Brown adipose tissue thermogenesis heats brain and body as part of the brain-coordinated ultradian basic rest-activity cycle

Affiliations

Brown adipose tissue thermogenesis heats brain and body as part of the brain-coordinated ultradian basic rest-activity cycle

Y Ootsuka et al. Neuroscience. .

Abstract

Brown adipose tissue (BAT), body and brain temperatures, as well as behavioral activity, arterial pressure and heart rate, increase episodically during the waking (dark) phase of the circadian cycle in rats. Phase-linking of combinations of these ultradian (<24 h) events has previously been noted, but no synthesis of their overall interrelationships has emerged. We hypothesized that they are coordinated by brain central command, and that BAT thermogenesis, itself controlled by the brain, contributes to increases in brain and body temperature. We used chronically implanted instruments to measure combinations of bat, brain and body temperatures, behavioral activity, tail artery blood flow, and arterial pressure and heart rate, in conscious freely moving Sprague-Dawley rats during the 12-h dark active period. Ambient temperature was kept constant for any particular 24-h day, varying between 22 and 27 degrees C on different days. Increases in BAT temperature (> or = 0.5 degrees C) occurred in an irregular episodic manner every 94+/-43 min (mean+/-SD). Varying the temperature over a wider range (18-30 degrees C) on different days did not change the periodicity, and neither body nor brain temperature fell before BAT temperature episodic increases. These increases are thus unlikely to reflect thermoregulatory homeostasis. Episodic BAT thermogenesis still occurred in food-deprived rats.

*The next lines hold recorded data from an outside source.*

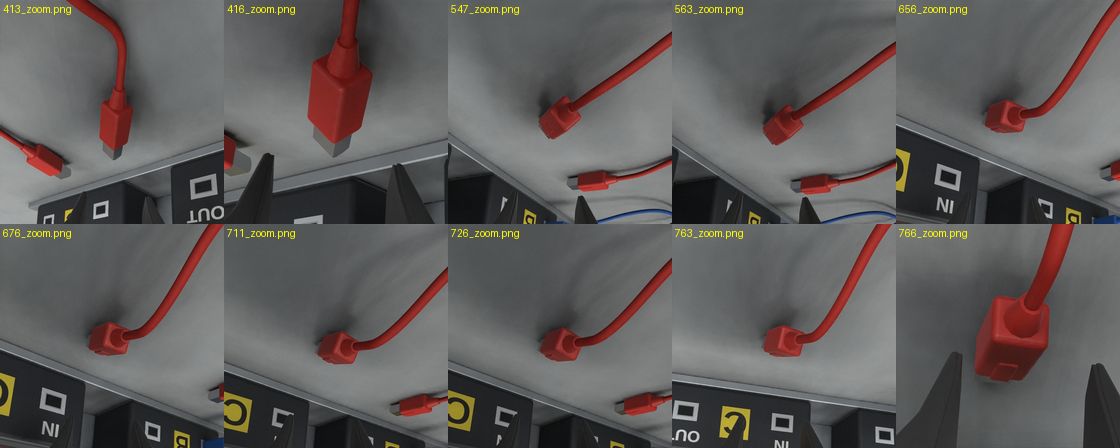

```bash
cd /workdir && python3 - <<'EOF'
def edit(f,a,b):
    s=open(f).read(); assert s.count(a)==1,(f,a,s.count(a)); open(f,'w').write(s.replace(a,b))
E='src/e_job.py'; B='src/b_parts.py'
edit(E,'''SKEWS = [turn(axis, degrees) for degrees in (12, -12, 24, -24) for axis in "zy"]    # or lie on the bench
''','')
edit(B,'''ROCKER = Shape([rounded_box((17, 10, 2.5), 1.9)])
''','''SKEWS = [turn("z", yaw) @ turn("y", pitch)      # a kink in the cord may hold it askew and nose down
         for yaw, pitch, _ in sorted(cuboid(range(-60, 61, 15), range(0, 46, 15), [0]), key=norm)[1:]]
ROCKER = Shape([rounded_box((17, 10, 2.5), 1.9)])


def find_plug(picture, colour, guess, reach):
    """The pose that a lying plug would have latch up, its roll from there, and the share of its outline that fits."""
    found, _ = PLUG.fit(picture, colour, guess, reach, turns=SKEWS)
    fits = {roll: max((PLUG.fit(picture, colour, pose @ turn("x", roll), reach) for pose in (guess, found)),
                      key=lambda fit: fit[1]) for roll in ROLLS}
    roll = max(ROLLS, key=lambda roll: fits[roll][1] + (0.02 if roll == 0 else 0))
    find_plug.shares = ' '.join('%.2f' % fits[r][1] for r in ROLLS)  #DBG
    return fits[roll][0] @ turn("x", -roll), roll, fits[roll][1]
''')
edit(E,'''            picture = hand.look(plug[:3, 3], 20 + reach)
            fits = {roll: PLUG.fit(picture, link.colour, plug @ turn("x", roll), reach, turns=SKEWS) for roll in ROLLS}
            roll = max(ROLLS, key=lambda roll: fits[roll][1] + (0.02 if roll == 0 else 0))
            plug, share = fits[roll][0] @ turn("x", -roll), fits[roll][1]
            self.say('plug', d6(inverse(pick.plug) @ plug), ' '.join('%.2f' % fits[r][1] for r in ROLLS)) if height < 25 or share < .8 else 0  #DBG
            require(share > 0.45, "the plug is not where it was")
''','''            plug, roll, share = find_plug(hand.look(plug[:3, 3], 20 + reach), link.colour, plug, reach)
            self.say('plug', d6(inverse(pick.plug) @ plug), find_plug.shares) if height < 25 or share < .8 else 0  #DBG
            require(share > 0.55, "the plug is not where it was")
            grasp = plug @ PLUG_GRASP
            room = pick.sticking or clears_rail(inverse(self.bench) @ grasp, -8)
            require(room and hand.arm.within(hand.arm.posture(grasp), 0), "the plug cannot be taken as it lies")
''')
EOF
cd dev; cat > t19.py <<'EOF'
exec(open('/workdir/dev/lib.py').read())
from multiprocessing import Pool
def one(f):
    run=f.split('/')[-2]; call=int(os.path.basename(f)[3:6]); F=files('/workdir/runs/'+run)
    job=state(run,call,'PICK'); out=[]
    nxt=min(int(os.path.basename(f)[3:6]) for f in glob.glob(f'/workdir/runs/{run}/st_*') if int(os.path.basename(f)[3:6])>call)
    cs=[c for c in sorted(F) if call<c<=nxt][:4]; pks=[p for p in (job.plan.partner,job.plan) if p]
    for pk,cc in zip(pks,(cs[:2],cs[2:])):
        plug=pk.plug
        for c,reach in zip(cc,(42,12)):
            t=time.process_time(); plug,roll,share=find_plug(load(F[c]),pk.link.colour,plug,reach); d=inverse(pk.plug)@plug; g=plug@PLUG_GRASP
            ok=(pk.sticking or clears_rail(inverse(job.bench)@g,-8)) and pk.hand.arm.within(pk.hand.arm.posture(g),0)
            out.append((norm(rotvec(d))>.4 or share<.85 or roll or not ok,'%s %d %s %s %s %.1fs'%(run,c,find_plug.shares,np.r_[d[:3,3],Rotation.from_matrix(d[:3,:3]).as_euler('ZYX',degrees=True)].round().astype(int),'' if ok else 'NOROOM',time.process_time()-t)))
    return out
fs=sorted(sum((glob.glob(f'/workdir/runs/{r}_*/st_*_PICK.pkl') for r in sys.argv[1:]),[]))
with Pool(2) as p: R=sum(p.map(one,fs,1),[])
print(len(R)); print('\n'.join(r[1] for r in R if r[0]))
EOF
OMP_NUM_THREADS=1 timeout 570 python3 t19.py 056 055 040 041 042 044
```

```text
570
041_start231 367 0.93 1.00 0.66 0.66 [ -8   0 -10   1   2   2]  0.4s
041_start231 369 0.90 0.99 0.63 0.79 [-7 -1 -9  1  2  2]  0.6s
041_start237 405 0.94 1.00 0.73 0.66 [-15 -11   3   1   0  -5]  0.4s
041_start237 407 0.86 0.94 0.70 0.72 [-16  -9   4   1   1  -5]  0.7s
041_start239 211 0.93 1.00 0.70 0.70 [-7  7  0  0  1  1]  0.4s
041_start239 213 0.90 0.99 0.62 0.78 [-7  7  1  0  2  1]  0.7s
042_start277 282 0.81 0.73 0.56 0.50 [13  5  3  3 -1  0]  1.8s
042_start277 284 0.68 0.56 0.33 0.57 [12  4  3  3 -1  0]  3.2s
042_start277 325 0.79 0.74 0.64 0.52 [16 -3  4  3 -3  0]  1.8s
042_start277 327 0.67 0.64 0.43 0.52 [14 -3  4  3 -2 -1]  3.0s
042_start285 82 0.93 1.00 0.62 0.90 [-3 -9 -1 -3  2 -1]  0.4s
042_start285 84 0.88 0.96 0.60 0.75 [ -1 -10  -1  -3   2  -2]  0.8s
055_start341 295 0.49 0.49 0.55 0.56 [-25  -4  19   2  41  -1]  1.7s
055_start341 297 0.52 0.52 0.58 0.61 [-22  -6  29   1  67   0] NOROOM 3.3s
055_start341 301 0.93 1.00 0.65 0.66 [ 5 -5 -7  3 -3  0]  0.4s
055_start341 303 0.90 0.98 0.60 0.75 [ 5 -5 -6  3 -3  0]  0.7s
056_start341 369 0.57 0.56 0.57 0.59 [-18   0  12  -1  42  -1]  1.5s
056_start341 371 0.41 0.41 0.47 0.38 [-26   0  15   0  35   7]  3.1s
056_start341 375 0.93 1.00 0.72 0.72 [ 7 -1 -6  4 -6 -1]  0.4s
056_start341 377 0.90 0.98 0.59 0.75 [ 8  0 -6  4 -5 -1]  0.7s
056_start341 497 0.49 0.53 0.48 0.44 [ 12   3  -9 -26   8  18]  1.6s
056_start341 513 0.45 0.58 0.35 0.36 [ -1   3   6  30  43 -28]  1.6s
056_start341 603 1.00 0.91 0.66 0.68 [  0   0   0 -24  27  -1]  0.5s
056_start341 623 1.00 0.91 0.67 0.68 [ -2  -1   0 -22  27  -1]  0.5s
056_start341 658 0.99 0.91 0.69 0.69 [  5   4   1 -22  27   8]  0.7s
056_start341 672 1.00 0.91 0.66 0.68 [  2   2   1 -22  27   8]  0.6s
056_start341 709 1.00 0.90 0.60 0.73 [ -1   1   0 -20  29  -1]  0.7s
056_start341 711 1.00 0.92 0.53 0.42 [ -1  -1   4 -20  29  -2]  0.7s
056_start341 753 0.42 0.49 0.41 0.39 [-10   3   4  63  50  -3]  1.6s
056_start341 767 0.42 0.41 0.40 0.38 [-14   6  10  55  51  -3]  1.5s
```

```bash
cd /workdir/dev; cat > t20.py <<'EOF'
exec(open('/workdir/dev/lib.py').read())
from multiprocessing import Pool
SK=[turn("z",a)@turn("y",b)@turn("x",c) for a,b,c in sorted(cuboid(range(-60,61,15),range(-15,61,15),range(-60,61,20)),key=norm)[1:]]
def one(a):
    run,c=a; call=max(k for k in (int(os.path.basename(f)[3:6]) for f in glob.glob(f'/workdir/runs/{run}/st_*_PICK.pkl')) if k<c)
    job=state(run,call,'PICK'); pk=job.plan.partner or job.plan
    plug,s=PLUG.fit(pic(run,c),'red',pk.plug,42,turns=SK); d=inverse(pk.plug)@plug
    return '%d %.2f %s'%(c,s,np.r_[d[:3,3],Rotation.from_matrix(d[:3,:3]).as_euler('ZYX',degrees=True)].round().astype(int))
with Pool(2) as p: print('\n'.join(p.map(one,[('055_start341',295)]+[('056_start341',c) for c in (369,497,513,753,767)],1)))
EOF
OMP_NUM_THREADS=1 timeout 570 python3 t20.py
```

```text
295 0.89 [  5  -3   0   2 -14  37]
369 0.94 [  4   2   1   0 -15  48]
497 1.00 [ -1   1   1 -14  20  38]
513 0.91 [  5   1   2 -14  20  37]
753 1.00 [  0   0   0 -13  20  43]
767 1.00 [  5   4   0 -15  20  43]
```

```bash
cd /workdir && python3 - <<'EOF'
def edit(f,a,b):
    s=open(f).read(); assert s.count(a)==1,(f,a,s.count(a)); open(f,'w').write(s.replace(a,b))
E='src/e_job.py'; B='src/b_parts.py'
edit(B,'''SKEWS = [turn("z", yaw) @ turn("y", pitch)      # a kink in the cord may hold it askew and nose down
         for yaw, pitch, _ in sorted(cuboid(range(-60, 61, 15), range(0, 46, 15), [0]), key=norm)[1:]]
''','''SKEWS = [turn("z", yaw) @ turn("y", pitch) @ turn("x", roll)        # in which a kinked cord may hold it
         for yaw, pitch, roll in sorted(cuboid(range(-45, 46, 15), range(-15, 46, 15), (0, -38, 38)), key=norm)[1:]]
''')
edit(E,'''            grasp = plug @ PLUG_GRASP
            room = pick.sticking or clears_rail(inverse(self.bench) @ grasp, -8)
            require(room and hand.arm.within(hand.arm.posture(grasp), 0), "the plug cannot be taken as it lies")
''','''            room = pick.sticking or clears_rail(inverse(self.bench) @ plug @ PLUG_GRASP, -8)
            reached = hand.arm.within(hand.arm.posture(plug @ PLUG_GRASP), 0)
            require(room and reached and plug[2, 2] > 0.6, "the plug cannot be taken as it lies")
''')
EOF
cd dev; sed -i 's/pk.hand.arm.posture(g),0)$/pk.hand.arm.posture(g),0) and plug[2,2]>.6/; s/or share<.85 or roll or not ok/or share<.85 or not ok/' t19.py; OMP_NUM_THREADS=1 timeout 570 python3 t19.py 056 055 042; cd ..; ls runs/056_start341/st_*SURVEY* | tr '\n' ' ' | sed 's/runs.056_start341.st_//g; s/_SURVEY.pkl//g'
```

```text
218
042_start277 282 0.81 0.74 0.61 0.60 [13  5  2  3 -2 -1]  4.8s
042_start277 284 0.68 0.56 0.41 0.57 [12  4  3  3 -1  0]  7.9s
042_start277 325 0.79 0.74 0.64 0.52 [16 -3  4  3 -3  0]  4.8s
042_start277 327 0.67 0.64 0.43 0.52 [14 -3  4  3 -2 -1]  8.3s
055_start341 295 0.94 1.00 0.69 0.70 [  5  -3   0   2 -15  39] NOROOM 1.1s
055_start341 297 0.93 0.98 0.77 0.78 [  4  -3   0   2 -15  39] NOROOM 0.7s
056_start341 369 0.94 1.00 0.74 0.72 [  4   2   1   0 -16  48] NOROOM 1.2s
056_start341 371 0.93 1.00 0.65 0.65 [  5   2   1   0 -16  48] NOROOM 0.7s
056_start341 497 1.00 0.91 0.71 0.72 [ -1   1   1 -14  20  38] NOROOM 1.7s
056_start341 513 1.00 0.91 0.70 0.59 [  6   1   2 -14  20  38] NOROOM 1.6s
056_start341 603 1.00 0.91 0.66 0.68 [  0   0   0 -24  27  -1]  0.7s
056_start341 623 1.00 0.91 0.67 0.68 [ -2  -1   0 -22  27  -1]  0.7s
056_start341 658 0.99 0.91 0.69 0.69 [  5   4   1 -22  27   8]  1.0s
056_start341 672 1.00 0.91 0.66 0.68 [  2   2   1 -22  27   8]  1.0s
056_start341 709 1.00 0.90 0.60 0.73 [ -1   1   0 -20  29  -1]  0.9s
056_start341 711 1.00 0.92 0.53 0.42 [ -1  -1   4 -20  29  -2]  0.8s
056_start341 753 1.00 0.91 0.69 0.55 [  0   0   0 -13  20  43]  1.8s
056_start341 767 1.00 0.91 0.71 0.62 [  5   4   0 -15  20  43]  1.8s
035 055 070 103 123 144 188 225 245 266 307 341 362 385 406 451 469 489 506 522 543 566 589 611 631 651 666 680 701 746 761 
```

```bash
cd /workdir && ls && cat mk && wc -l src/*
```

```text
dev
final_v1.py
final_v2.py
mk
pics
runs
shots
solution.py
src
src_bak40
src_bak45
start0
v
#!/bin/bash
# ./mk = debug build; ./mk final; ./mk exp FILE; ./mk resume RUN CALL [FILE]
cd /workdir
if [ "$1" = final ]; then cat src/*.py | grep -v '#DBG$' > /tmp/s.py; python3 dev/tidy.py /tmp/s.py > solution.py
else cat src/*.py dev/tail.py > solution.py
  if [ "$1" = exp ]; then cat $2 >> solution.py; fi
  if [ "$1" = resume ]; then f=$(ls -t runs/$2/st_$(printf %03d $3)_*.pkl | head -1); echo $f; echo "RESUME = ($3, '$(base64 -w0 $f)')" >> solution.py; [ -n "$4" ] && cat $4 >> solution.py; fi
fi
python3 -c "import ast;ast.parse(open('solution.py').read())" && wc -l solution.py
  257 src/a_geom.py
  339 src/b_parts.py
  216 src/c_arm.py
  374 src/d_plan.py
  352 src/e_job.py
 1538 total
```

Behavioral activity, arterial pressure (18+/-5 mmHg every 98+/-49 min) and heart rate (86+/-31 beats/min) increased approximately 3 min before each increase in BAT temperature. Increases in BAT temperature (1.1+/-0.4 degrees C) were larger than corresponding increases in brain (0.8+/-0.4 degrees C) and body (0.6+/-0.3 degrees C) temperature and the BAT episodes commenced 2-3 min before body and brain episodes, suggesting that BAT thermogenesis warms body and brain. Hippocampal 5-8 Hz theta rhythm, indicating active engagement with the environment, increased before the behavioral and autonomic events, suggesting coordination by brain central command as part of the 1-2 h ultradian basic rest-activity cycle (BRAC) proposed by Kleitman.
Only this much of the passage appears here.